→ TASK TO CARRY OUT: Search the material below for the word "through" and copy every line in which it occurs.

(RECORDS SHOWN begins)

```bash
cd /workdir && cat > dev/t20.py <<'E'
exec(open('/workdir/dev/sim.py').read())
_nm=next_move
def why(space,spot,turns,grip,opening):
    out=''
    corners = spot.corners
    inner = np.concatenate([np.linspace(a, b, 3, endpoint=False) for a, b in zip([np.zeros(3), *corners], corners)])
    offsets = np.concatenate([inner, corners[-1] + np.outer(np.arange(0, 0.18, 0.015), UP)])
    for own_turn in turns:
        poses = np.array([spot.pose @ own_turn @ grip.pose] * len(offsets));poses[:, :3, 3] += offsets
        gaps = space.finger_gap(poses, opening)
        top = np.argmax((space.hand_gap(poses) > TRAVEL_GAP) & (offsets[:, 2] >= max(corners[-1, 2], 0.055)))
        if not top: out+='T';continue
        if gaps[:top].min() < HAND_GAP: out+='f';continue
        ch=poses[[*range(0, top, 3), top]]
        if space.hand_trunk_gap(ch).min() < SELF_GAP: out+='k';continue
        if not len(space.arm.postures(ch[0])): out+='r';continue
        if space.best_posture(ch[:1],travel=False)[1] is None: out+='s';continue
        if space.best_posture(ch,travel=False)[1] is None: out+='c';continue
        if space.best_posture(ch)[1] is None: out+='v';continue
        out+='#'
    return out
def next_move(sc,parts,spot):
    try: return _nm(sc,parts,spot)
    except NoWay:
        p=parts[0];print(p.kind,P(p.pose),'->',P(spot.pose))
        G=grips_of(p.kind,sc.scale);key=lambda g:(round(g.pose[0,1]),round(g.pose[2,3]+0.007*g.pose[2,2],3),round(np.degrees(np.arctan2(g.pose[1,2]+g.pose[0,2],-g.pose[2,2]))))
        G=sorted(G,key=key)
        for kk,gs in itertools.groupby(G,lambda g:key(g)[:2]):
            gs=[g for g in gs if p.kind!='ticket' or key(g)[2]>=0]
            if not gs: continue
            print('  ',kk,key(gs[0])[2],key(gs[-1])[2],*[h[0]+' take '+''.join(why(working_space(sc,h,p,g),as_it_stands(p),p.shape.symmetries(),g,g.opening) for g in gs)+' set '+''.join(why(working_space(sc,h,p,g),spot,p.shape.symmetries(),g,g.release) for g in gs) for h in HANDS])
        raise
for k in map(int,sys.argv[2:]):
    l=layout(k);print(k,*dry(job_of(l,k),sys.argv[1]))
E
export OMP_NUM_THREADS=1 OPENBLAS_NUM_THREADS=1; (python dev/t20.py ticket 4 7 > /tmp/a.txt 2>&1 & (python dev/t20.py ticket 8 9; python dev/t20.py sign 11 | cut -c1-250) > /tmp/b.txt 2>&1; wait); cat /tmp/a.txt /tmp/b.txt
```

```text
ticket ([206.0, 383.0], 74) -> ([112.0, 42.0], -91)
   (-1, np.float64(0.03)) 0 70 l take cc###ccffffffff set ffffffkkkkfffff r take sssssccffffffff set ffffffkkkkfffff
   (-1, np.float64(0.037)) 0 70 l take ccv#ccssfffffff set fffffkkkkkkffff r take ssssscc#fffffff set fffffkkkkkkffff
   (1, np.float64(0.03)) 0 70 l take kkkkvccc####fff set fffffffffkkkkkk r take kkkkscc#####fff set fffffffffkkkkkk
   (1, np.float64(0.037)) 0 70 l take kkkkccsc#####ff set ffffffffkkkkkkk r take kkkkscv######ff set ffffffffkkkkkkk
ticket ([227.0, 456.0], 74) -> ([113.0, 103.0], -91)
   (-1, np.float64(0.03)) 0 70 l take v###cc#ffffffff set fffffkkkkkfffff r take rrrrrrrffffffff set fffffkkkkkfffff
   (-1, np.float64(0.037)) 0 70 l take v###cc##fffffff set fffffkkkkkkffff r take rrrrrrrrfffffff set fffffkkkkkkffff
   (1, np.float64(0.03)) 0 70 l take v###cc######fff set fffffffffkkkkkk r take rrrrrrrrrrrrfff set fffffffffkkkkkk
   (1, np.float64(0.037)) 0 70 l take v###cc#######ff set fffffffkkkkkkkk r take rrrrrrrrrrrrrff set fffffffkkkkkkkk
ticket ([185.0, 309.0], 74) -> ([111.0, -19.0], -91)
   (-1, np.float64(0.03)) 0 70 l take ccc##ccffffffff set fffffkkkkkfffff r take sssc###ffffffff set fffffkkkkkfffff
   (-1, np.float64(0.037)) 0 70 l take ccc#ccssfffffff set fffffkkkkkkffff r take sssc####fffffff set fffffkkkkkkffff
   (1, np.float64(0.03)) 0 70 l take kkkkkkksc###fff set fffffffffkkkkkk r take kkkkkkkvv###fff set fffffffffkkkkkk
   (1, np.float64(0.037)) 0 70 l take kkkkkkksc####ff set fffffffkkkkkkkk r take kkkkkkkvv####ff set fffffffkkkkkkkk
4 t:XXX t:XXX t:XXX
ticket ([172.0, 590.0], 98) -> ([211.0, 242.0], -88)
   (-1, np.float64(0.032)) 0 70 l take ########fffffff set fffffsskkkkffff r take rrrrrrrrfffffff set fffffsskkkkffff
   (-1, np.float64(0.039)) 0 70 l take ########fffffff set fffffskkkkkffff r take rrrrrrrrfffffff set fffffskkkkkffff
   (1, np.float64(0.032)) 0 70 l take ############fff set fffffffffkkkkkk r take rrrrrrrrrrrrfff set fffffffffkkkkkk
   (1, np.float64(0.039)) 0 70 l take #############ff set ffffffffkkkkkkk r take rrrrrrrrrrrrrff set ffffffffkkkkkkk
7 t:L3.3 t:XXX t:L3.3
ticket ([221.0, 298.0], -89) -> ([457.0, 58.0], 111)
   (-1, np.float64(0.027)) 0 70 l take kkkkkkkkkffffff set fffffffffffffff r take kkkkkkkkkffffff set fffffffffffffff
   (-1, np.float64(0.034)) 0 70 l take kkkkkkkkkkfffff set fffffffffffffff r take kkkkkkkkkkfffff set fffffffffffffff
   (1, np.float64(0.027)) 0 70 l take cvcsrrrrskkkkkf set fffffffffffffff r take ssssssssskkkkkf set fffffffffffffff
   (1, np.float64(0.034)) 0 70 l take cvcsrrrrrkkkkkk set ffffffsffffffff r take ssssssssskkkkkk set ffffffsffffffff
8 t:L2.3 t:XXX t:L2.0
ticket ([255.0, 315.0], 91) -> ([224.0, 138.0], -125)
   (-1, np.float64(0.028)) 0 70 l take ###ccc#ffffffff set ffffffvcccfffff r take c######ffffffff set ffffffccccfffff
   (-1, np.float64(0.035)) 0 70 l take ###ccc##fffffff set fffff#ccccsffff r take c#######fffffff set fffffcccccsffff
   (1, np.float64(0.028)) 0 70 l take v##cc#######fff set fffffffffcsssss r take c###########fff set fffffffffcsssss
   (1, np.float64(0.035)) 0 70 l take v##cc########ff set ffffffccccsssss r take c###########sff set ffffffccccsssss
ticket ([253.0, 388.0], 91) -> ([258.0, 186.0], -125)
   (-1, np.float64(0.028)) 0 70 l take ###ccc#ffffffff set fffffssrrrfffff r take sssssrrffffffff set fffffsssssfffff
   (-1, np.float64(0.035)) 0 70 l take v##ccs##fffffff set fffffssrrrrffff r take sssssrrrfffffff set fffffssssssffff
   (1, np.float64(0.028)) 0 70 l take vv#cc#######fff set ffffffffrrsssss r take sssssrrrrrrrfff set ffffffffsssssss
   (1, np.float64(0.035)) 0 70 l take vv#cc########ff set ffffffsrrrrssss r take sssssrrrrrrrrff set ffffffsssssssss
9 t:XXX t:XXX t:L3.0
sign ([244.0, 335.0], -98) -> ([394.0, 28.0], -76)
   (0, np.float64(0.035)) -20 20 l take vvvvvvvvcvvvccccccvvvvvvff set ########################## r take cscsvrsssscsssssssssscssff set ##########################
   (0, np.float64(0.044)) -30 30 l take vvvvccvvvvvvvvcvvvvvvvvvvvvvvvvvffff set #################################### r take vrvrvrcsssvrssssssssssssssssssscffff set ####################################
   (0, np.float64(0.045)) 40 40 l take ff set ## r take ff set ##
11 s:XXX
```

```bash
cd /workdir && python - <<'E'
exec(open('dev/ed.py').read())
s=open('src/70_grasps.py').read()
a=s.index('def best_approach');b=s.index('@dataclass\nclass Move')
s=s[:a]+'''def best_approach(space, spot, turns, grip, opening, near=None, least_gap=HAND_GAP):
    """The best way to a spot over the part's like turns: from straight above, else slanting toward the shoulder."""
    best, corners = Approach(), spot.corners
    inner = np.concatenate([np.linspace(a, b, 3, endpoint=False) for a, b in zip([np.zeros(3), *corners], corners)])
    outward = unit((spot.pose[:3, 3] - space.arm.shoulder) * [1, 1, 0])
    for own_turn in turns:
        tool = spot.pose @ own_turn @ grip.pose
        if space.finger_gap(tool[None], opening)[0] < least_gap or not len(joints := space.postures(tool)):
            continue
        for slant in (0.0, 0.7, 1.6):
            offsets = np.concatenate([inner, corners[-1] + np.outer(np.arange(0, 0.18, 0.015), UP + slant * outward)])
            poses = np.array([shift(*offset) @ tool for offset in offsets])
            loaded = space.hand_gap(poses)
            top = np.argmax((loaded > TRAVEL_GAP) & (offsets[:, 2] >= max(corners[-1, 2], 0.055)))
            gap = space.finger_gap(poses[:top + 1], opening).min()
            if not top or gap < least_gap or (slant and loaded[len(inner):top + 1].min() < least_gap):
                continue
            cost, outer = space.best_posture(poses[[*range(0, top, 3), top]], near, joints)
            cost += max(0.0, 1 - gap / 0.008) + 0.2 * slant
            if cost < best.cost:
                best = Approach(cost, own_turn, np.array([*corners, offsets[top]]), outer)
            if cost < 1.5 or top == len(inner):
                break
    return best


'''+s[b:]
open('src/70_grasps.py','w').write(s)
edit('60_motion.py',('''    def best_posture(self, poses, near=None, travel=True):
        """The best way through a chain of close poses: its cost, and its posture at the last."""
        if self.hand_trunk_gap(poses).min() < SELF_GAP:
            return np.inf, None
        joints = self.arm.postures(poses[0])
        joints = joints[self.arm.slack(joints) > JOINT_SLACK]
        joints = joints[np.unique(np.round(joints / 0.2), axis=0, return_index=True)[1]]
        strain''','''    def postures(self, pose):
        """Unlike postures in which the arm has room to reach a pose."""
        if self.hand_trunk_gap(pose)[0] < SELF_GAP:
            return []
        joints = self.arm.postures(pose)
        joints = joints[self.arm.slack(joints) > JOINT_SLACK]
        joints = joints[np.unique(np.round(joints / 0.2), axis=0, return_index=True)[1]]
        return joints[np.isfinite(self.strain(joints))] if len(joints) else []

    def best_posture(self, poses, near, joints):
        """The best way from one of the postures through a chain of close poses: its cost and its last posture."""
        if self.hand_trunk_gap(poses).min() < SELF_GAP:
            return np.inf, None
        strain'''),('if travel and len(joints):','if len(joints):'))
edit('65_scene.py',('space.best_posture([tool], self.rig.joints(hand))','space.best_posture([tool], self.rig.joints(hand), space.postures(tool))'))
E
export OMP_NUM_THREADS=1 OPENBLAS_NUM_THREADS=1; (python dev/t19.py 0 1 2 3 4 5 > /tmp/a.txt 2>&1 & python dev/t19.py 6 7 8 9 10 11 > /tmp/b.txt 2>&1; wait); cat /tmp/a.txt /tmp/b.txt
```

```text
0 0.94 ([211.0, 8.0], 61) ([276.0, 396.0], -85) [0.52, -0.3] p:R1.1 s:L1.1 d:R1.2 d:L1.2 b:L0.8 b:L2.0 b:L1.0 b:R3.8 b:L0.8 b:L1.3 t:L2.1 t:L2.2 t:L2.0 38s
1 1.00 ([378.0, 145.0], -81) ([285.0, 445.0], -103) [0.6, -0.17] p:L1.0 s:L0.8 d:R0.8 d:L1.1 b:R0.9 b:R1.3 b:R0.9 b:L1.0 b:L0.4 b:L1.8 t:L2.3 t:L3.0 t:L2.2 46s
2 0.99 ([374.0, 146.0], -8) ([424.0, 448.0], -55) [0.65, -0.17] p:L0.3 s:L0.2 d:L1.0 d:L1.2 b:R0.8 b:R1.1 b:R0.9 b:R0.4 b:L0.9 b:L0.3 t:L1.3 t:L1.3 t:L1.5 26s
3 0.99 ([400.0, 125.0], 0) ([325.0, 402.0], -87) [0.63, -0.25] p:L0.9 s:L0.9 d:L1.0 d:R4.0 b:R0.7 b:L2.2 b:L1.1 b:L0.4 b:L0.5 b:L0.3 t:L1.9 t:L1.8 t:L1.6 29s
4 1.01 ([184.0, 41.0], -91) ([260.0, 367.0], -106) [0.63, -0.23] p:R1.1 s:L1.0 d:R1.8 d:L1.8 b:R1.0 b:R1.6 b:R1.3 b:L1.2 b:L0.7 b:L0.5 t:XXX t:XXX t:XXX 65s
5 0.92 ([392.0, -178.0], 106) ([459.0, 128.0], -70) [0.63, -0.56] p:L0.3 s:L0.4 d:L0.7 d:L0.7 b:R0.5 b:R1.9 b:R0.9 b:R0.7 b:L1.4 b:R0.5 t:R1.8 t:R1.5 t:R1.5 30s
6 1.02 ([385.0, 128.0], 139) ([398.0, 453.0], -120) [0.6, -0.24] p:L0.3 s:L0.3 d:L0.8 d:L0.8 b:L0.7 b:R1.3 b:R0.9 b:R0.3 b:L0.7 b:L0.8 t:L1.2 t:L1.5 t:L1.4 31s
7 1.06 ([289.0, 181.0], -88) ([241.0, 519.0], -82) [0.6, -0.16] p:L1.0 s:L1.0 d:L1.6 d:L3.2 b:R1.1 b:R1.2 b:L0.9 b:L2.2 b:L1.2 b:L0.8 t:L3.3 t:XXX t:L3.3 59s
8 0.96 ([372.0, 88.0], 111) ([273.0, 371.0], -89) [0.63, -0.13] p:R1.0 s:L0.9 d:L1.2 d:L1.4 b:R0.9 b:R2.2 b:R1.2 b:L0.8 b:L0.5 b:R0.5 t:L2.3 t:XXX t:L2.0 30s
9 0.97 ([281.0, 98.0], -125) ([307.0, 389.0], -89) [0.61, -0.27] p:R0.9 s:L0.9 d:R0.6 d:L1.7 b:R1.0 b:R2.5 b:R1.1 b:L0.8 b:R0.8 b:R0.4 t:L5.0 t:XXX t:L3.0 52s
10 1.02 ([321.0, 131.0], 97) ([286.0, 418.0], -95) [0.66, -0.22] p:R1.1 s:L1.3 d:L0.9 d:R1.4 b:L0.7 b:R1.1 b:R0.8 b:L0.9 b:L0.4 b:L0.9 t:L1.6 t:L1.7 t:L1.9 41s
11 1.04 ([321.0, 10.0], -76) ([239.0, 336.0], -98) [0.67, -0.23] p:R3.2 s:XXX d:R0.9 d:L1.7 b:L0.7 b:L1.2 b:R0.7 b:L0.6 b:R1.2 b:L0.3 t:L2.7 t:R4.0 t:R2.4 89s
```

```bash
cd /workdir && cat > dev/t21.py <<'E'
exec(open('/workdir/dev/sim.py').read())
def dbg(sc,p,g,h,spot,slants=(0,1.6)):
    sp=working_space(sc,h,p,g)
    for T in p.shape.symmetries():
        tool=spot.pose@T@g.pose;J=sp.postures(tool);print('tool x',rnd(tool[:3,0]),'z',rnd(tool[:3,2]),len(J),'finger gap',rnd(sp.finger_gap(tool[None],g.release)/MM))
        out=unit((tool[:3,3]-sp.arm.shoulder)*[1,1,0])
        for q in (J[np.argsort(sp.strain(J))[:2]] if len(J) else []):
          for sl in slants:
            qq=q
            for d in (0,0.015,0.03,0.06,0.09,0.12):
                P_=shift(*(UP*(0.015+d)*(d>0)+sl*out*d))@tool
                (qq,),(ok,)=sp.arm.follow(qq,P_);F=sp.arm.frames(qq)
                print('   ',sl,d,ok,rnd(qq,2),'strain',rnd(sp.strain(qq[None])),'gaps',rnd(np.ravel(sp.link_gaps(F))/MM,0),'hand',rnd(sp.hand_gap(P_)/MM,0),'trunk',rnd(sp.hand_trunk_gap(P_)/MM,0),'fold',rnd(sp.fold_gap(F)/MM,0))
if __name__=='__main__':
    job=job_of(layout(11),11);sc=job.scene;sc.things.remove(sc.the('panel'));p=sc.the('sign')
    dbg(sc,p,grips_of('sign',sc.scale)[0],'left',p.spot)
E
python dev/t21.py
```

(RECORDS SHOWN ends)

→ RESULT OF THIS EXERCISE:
        """The best way through a chain of close poses: its cost, and its posture at the last."""
        """The best way from one of the postures through a chain of close poses: its cost and its last posture."""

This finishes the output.